Slower Convergence: The global model might oscillate or take many rounds to converge.
Lower Final Accuracy: The converged global model might have significantly worse performance than a model trained on centralized data.
Potential Divergence: In extreme cases, the training process might fail to converge altogether.

Systems Heterogeneity: Dealing with Diverse Clients

Federated networks often consist of clients with vastly different capabilities:

Hardware: Varying CPU speeds, memory capacity, and potential accelerator availability (GPUs, TPUs).
Network: Unstable or slow network connections (especially on mobile devices).
Availability: Clients might join or leave the training process unpredictably.

Standard synchronous FedAvg, where the server waits for updates from a selected cohort of clients before performing aggregation, is particularly vulnerable to systems heterogeneity. The overall progress is dictated by the slowest client in each round (the "straggler" problem). This can severely slow down training, especially in large-scale deployments with diverse devices.

While asynchronous FL variants exist, simple averaging in these settings also faces challenges. Averaging models or updates computed based on different versions of the global model (staleness) without proper handling can degrade convergence and stability. Furthermore, if clients perform different amounts of local work (e.g., variable number of local epochs due to computational constraints) before sending updates, naive averaging might improperly weight their contributions.

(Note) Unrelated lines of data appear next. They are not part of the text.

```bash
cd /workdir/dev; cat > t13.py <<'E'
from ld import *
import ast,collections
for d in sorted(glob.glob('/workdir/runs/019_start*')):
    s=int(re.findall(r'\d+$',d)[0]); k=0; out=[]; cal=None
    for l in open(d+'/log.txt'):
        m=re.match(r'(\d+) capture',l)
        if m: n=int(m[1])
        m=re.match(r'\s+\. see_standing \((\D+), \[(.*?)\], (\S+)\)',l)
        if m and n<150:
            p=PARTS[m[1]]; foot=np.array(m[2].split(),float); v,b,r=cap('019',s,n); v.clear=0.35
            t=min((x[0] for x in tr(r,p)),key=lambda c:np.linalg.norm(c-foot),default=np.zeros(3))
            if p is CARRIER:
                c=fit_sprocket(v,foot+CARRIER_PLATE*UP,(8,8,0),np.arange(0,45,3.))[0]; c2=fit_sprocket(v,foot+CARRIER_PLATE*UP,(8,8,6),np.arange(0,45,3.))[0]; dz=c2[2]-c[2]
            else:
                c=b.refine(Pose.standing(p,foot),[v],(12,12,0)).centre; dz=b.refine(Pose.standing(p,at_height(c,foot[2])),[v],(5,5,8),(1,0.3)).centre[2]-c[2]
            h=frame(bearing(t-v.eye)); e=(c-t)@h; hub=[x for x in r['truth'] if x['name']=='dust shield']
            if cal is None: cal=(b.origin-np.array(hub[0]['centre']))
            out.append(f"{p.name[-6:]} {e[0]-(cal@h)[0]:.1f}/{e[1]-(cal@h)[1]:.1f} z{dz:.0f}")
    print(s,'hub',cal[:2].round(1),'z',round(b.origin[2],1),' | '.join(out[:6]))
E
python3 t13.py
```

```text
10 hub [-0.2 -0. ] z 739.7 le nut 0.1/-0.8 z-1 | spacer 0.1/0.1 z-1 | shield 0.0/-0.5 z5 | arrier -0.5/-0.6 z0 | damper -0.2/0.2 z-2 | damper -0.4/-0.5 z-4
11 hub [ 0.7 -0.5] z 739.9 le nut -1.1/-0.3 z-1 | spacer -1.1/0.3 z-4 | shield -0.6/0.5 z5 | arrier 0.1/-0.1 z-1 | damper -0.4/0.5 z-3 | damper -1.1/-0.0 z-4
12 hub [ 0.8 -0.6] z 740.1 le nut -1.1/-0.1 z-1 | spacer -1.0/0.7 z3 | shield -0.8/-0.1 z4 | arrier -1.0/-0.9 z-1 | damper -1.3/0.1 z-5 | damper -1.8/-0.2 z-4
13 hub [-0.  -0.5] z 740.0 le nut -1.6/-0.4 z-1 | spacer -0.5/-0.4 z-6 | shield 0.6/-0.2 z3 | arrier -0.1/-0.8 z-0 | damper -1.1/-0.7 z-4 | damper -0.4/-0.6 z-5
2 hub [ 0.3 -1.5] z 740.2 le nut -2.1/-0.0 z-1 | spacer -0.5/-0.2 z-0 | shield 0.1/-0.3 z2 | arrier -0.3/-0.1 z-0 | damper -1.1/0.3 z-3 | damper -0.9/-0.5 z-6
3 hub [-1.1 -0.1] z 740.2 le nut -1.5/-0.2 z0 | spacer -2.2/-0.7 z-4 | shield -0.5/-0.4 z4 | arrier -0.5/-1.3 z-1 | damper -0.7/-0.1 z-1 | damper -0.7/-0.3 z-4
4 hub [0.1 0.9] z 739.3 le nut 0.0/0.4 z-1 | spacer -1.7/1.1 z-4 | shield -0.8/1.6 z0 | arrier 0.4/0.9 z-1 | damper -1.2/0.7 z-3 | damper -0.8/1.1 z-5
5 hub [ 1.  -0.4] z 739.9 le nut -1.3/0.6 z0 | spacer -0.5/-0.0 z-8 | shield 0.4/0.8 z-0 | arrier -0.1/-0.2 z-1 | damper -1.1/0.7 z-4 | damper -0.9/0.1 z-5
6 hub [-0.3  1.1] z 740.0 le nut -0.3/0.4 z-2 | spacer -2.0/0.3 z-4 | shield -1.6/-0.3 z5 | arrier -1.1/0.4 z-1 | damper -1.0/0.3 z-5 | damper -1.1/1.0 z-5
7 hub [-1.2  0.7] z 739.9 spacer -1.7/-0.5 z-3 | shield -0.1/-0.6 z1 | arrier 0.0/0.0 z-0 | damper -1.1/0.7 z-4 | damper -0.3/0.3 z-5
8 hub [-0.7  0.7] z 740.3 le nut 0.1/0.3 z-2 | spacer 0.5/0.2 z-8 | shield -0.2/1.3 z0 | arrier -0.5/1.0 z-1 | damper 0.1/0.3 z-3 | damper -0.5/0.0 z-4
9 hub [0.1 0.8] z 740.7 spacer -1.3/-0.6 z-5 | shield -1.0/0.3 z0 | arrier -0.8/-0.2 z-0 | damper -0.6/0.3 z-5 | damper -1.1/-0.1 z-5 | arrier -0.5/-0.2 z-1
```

Sensitivity to Malicious Updates (Byzantine Failures)

FedAvg treats all client updates equally during the averaging step. It assumes clients are honest and follow the protocol correctly. However, a malicious client (often called a Byzantine client) could intentionally send corrupted or poisoned updates designed to degrade the global model's performance or introduce backdoors.

Since FedAvg simply averages the parameters:

w^{t+1} = \frac{1}{|S_t|} \sum_{k \in S_t} w_k^{t+1} \quad \text{(unweighted version)}

a single client sending parameter values with extremely large magnitudes could completely dominate the average, effectively hijacking the global model. FedAvg lacks inherent robustness against such attacks. Even a small number of malicious participants can severely compromise the entire training process.

Communication Bottlenecks and Convergence Speed

While often cited as a benefit, communication efficiency in FedAvg still presents challenges. Transmitting full model updates (potentially millions of parameters for deep learning models) repeatedly can be costly, especially over constrained networks (like mobile connections). FedAvg aims to reduce the number of communication rounds compared to sending every gradient update, but the size of each communication payload remains large.

Furthermore, the convergence rate of FedAvg can be substantially slower than centralized training, particularly when dealing with high variance in client updates (due to sampling or Non-IID data) or when the number of local steps ( $E$ ) is not carefully tuned. The averaging process itself is an approximation, and the variance introduced by client sampling and local updates can impede smooth convergence towards the global minimum.

These limitations highlight that while FedAvg laid the groundwork, it often falls short in complex, real-world federated settings. The subsequent sections in this chapter introduce advanced aggregation algorithms specifically designed to overcome these challenges, leading to more robust, efficient, and accurate federated learning systems. FedProx tackles client drift from Non-IID data, SCAFFOLD addresses variance and drift, FedNova handles systems heterogeneity, and Byzantine-robust methods provide resilience against malicious actors.